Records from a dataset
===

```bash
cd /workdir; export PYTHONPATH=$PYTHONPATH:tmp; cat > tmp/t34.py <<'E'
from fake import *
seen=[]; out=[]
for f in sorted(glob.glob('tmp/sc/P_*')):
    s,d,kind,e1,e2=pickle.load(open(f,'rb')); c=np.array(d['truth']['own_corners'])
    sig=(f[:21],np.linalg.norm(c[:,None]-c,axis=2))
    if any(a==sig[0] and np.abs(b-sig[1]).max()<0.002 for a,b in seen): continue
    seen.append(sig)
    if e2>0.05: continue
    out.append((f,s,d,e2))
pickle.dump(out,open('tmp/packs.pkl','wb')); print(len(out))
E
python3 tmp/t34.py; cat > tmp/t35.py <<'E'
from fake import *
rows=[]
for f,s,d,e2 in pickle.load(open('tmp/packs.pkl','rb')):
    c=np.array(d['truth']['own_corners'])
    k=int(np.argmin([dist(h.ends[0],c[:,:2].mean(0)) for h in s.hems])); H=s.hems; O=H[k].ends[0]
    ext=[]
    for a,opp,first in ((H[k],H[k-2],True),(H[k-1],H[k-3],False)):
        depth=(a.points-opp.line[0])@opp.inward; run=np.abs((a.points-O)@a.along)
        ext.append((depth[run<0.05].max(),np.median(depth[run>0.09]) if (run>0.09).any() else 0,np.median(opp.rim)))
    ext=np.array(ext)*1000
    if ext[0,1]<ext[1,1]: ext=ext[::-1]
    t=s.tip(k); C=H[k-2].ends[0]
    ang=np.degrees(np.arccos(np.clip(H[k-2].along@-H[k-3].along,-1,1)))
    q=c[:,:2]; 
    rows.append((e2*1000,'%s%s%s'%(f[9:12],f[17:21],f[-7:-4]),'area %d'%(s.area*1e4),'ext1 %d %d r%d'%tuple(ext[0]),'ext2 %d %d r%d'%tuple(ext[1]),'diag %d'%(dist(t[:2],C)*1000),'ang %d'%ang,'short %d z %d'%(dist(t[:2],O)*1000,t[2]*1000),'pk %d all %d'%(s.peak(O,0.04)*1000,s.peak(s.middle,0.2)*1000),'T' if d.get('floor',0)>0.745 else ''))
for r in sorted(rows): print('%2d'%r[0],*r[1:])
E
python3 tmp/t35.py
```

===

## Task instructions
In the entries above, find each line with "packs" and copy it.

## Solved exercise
pickle.dump(out,open('tmp/packs.pkl','wb')); print(len(out))
for f,s,d,e2 in pickle.load(open('tmp/packs.pkl','rb')):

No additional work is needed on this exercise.